Opinion
Decided May 16, 1927.
Physician and patient — Father not liable for services rendered adult daughter, when — Mother not rendered liable by paying daughter's hospital bills — Father not requesting physician's services or promising payment, not liable.
1. Father is not liable for medical services and attendance rendered to adult daughter, living at his home, in absence of either express or implied contract, though father would be liable, if requesting performance of service, and subsequently promising payment.
2. That mother of 24 year old daughter, living at parents' home, pays daughter's hospital bills with her own money, does not establish any liability for medical services rendered daughter.
3. Where father did not call physician for treatment of 24 year old daughter, living at his home, or at any time promise physician payment for his services, denial of recovery to physician for services rendered in performing operation on daughter was proper in physician's action against father.
ERROR: Court of Appeals for Cuyahoga county.
Mr. A.W. Bell, for plaintiff in error.
Mr. T.J. Long, for defendant in error.
This action came into this court on a petition in error to the municipal court of the city of Cleveland. In that court Samuel C. Lind, M.D., brought an action against Henry Zeisel to recover for certain medical services that were performed for and on behalf of the daughter of the defendant. At the time these services were rendered the daughter was about 24 years old, but lived at home with her father, the defendant. It seems that she was taken ill at home, and her mother called the doctor. He at once ordered her to the hospital, where he performed an operation. Subsequently she returned to her father's home, and later was again taken to the hospital, where the doctor performed another operation. Suit is brought to recover for the services thus rendered.
Nothing was ever said by anybody as to the payment for these services until after the second operation was performed, and then the doctor apparently became anxious to know where he was to get his money, and spoke to the father and the mother, whereupon both disclaimed any financial responsibility. The daughter not having paid this bill, the doctor brought this suit to recover.
In the trial of the action judgment was rendered against the doctor, and error is prosecuted to this court.
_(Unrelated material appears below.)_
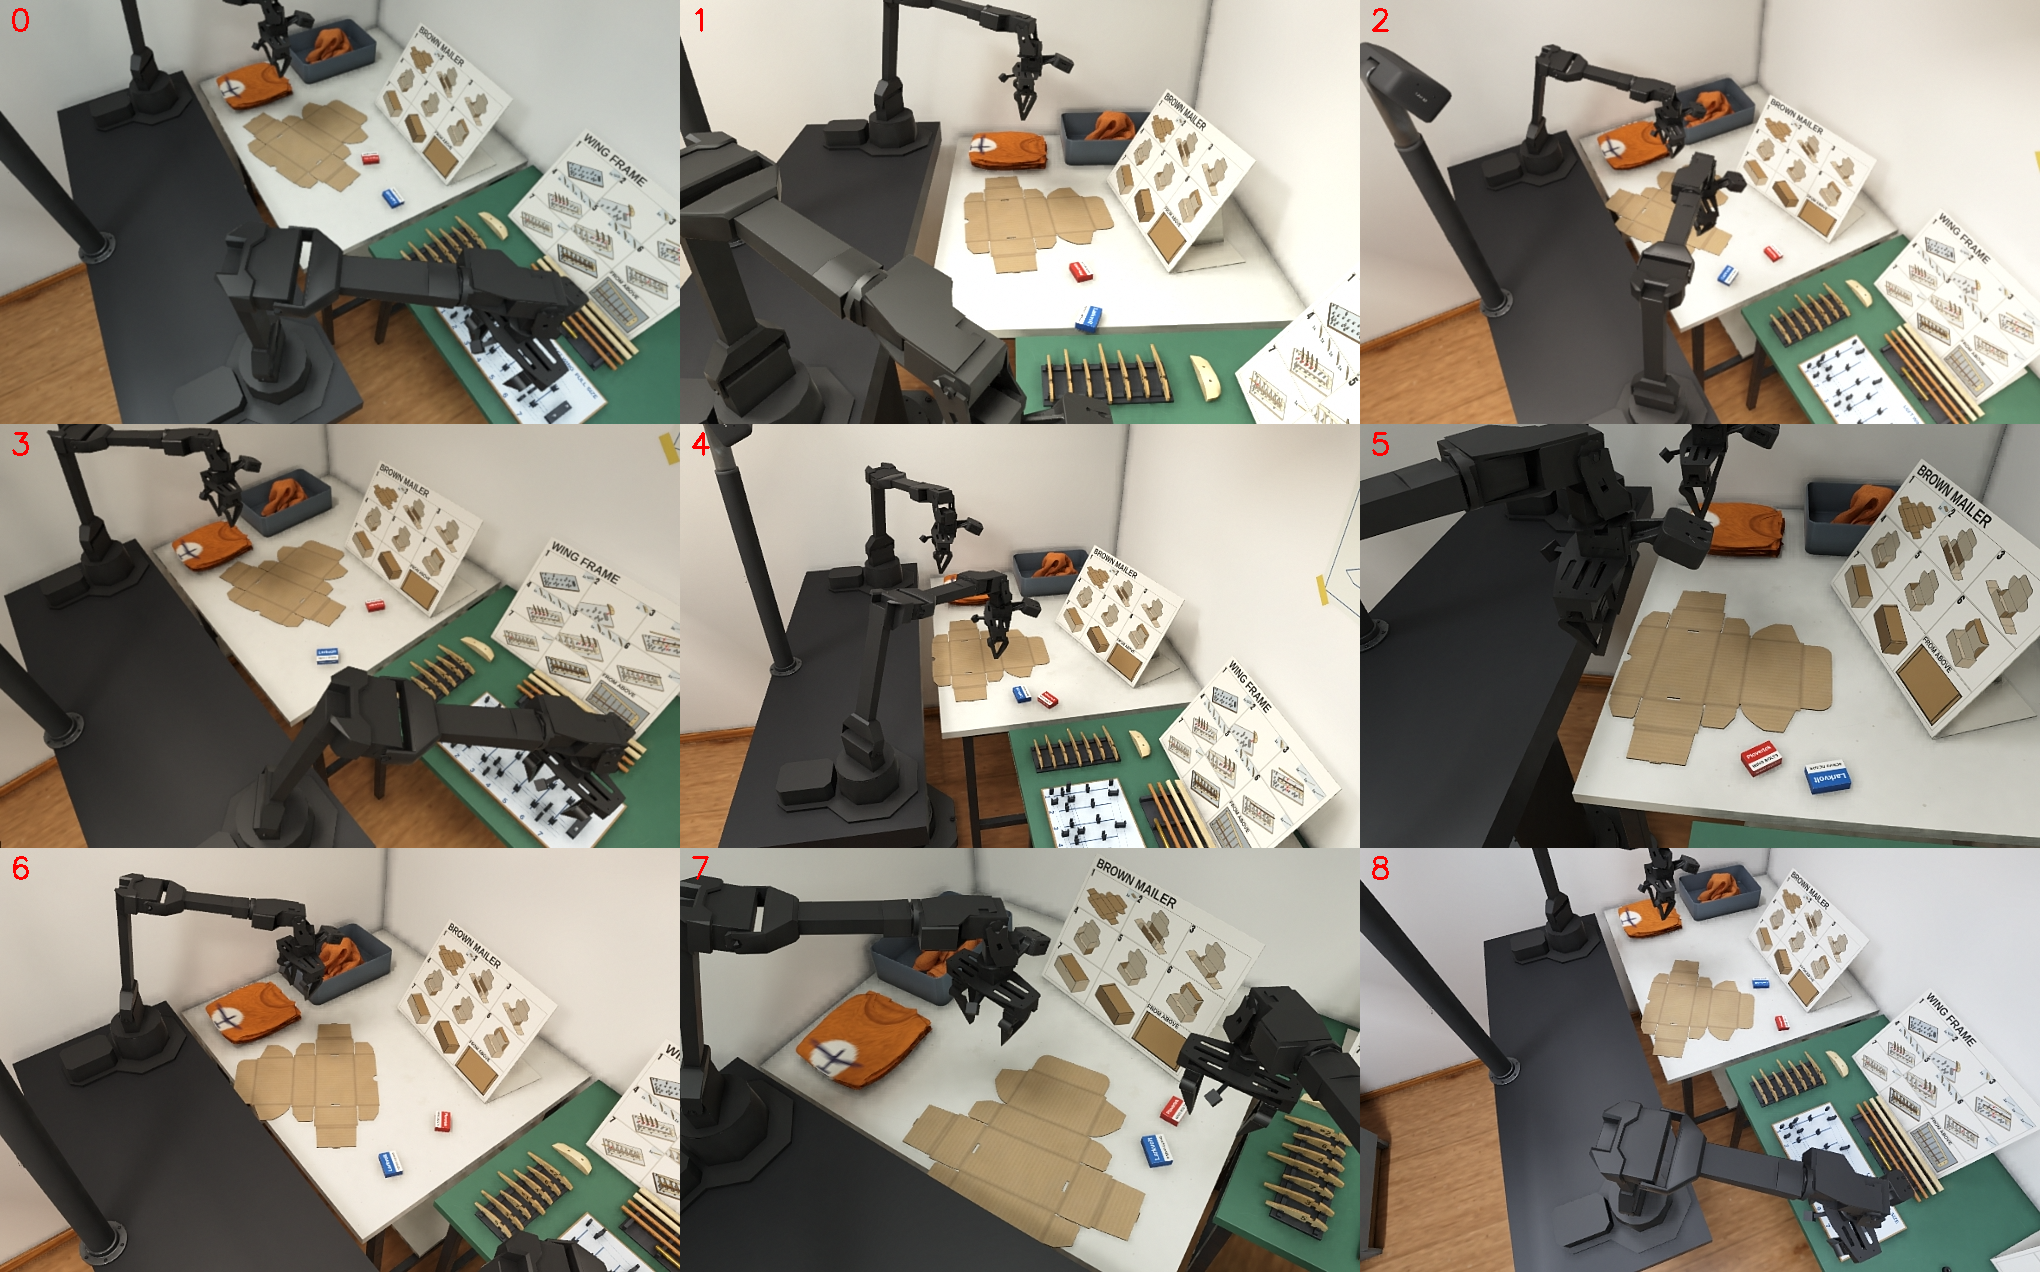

We have gone over this record, and have heard the arguments of counsel, and can see no error in this record that would warrant us in reversing it. We learn from the record that the daughter was more than 21 years of age, and that the father and mother were under no legal obligation to support her, or to be responsible for her medical attendance. There is nothing in this record to show that they requested the doctor to serve her, and, if there was, there was no promise afterwards to pay this bill. It is true that the father might be made responsible, but it is necessary to prove a contract, either express or implied. It would be much better to prove an express contract. Of course, if the father had requested the doctor to perform this service, and subsequently promised to pay, although there was no liability in the first instance, the prior request would have been sufficient to support his promise to pay, and he could have been held responsible, but nothing of that kind appears in the record. It does not appear that the father even knew that this doctor was to be called. There is nothing in the record to show that he acquiesced in it or paid anything on it thereafter.
It is true the record shows that the hospital bills had been paid by the mother, and that she had borrowed the money to pay for them. Even if she paid them with her own money, it would not necessarily mean that she would be responsible for the doctor's bills.
We think the law is clear that, in order to hold the father in this case, there must be a promise, express or implied. We find neither in this record, and the judgment will be affirmed.
Judgment affirmed.
SULLIVAN, P.J., and LEVINE, J., concur.